NASA postpones Artemis 1 launch due to tropical storm

WASHINGTON — NASA has canceled plans to attempt to launch the Artemis 1 mission on Sept. 27 as a tropical storm with the potential to become a major hurricane heads toward Florida.

NASA announced on Sept. 24 that it would not proceed with the next launch opportunity for the mission, which was Sept. 27 at 11:37 a.m. east. He cited the threat posed by Tropical Storm Ian, currently in the Caribbean Sea. National Hurricane Center forecasts show the storm moving north and then curving northeast to reach south and central Florida by midweek as a major hurricane.

While NASA will not proceed with a launch on Sept. 27, it has postponed a decision to roll the Space Launch System rocket and Orion spacecraft back into the Vehicle Assembly Building (VAB) at the Kennedy Space Center to protect it from the storm while ongoing preparations for overthrow. NASA said in the statement that it will wait until Sept. 25 to make that decision “to allow for the collection and analysis of additional data.”

In a Sept. 23 briefing, NASA officials said they prefer to leave SLS at Launch Complex 39B. Doing so could preserve a final launch opportunity in this October 2 window, while returning the vehicle to VAB could make it difficult to attempt a launch in the next window in the second half of October.

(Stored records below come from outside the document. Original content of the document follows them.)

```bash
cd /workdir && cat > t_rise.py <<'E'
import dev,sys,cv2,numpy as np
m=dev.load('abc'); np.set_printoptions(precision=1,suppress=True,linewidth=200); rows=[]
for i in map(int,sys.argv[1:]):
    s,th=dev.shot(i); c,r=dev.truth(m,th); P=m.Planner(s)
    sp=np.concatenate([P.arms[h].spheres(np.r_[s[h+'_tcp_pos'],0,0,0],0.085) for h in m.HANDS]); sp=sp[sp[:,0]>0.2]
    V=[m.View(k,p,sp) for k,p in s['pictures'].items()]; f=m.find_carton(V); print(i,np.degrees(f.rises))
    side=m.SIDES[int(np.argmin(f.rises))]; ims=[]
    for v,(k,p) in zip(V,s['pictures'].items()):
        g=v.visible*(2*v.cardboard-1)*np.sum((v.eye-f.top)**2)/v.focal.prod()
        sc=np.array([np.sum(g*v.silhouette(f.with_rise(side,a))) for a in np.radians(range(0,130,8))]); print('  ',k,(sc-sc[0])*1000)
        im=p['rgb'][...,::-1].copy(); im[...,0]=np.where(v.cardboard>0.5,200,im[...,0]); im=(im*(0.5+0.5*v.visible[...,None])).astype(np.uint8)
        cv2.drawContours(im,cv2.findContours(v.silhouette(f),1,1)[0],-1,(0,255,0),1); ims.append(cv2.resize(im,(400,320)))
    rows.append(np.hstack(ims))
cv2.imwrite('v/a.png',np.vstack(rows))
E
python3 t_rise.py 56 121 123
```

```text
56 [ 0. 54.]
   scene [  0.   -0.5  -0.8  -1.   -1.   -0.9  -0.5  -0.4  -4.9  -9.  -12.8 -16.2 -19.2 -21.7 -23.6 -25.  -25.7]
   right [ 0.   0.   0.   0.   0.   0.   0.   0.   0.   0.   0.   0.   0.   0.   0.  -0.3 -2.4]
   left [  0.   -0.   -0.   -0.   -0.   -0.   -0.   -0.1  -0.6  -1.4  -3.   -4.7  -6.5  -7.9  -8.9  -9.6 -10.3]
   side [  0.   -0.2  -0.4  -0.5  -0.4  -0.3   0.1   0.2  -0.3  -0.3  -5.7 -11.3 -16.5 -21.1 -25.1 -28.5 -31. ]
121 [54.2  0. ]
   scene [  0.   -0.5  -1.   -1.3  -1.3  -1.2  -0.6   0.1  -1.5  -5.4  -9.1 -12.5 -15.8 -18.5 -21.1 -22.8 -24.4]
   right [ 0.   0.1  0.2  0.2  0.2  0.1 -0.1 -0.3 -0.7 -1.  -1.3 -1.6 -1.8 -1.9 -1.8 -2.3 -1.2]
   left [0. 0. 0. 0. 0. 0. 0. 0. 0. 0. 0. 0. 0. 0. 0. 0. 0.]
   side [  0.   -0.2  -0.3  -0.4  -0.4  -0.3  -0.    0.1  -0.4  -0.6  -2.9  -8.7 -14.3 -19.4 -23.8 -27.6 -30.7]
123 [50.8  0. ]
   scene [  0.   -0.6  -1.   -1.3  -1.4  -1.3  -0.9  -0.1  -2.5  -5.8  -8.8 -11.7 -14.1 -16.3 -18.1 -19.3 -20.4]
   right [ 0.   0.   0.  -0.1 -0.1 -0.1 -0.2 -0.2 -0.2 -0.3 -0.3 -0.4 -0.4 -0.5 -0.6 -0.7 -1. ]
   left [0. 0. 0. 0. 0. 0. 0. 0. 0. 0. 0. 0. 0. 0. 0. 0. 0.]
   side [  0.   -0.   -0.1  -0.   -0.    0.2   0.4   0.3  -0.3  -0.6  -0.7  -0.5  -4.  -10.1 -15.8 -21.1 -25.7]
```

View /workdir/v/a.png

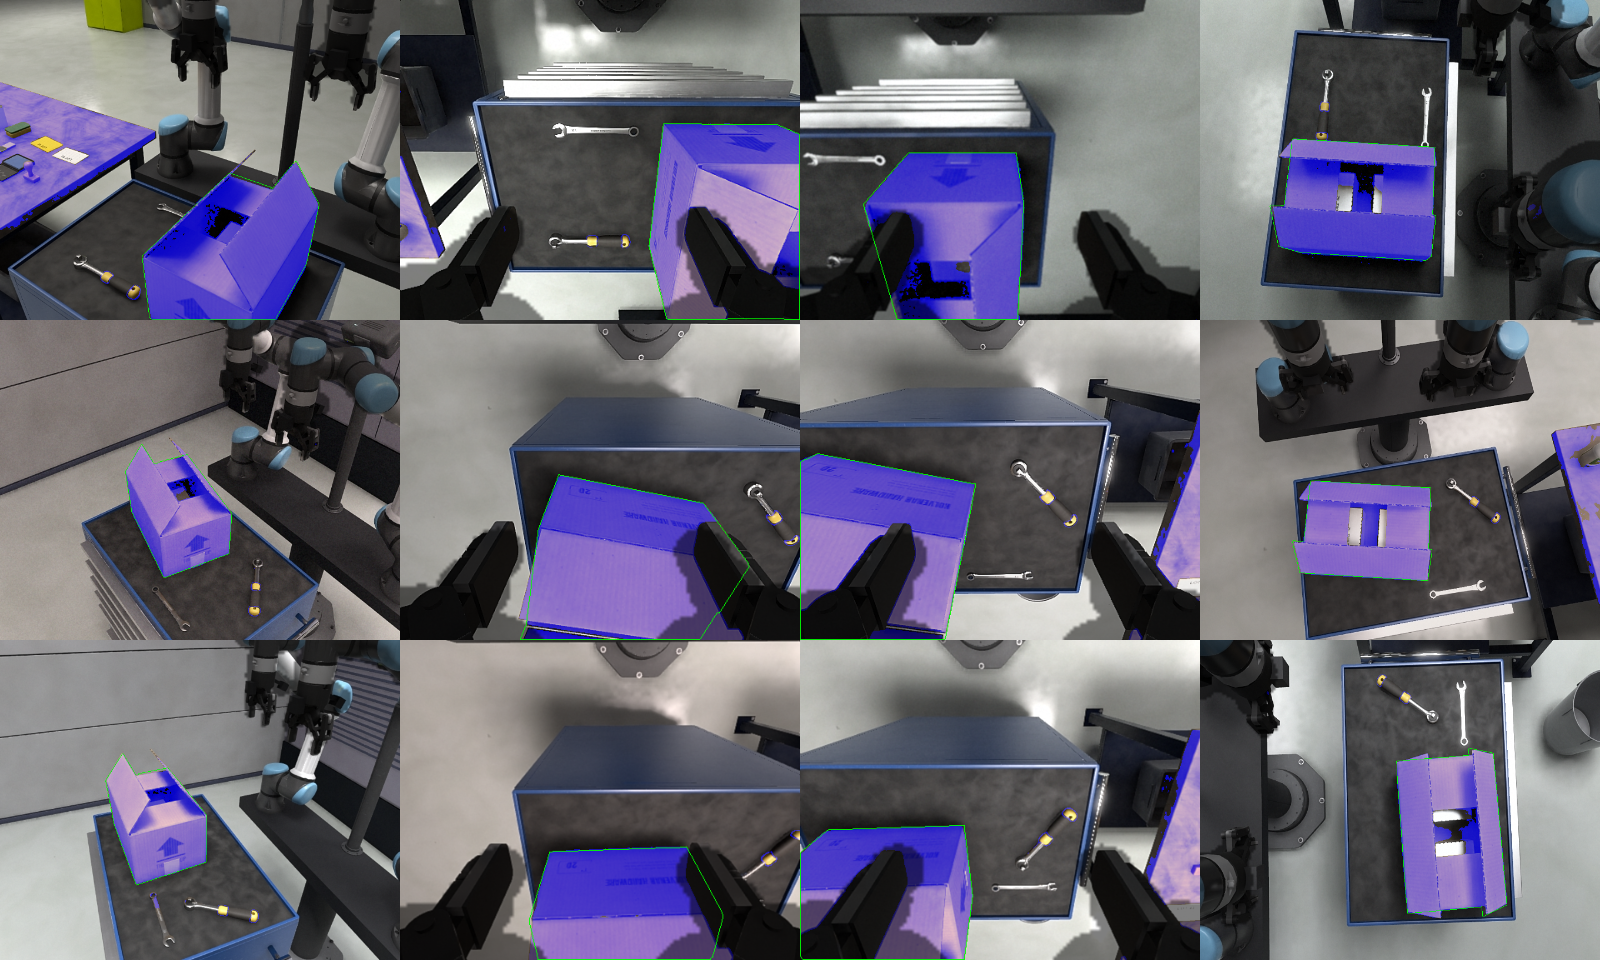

During the briefing, Mike Bolger, director of the Exploration Ground Systems program at NASA, noted that the vehicle is rated to handle wind gusts of up to 74 knots (137 kilometers per hour) on the pad. “At this time, we do not have a forecast that shows winds blowing higher than 74 knots passing through the Kennedy Space Center,” he said.

“We have a certified design with safety factors in these peak gusts,” said John Blevins, SLS chief engineer. “Ultimately we have a pretty robust vehicle and we’ll just have to continue to look at that forecast to see if we’re within our certified parameters.”

Agency officials seem strangely downplayed by the threat posed by the storm, which at press time was still an unnamed tropical depression but is forecast to strengthen significantly in the coming days. “It’s not even a named storm. It’s tropical depression number nine,” said Tom Whitmeyer, deputy associate administrator for joint exploration systems development at NASA Headquarters. “It’s very early and some of the tracks we’re seeing are going in different directions and going at different speeds.”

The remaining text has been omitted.